目的:女性の健康は、生命のさまざまな段階で生じるホルモン的・生理学的・心理社会的変化に伴い、多面的なケア要求を含んでいる。伝統的および補完的な医療の実践の一つである鍼治療と指圧は、近年、女性の健康における症状マネジメントを支援する目的で、ますます用いられるようになっている。本レビューの目的は、女性の健康のさまざまな時期における鍼治療と指圧の適用領域およびその有効性に関する最新の科学的エビデンスを評価することである。
方法:本研究はナラティブ(narrative)レビューとして作成された。文献検索は、2011年1月1日から2026年7月22日までに出版されたトルコ語および英語の研究を対象として、PubMed、Scopus、Web of Science、Google Scholar、Cochrane Libraryの各データベースで実施した。検索では「akupunktur (acupuncture)」「akupresür (acupressure)」「kadın sağlığı (women’s health)」「gebelik (pregnancy)」「infertilite (infertility)」「menopoz (menopause)」を用いた。合計467件の文献に到達し、重複記録の除外後、タイトル、抄録、および全文の評価によって、包含基準を満たした79件の情報源をレビューに組み入れた。女性の健康の範囲で鍼治療または指圧の施術を検討するランダム化比較試験、システマティックレビュー、メタアナリシスを評価する際、症例報告、編集者宛て書簡、学会抄録、領域外の研究は除外した。
結果:文献の知見では、鍼治療および、とくに非侵襲的な指圧が、月経困難症、月経前症候群、子宮内膜症、多嚢胞性卵巣症候群、不妊、妊娠、分娩、産褥期、ならびに更年期の各プロセスにおいて、とりわけ疼痛管理、悪心・嘔吐のコントロール、ストレスおよび不安の軽減、ならびに生活の質の支援に有益であり得ることが示された。とはいえ、研究間の方法論的相違、サンプルサイズの制限、ならびに施術プロトコルにおける異質性により、現時点のエビデンスの確実性は限定的である。

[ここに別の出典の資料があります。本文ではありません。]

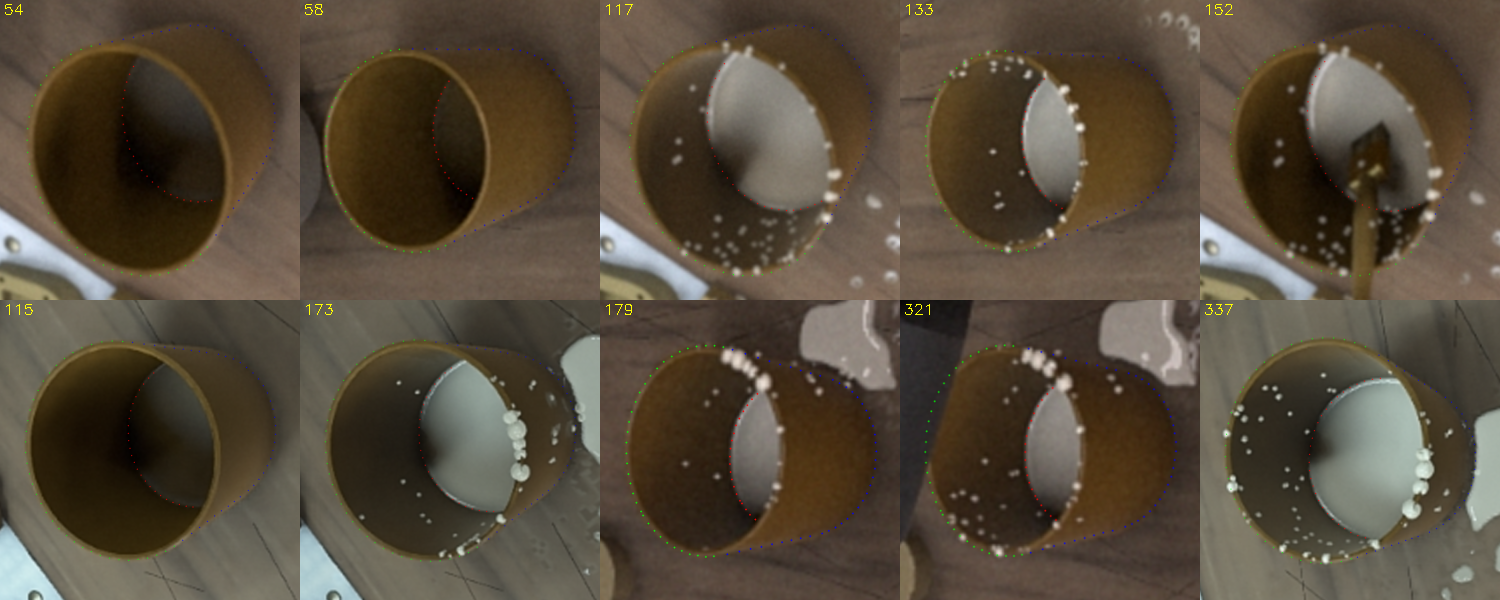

結論:鍼治療、そして特に非侵襲的な施術である指圧は、女性の健康における症状マネジメントを支援し得る伝統的および補完的アプローチの一つに位置づけられる。しかしながら、これらの施術の臨床的な利用は、最新の関連規程に従って実施されるべきであり、また、有効性および信頼性をより強固に示すためには、高い方法論的品質と大きなサンプルサイズを備えたランダム化比較試験が必要である。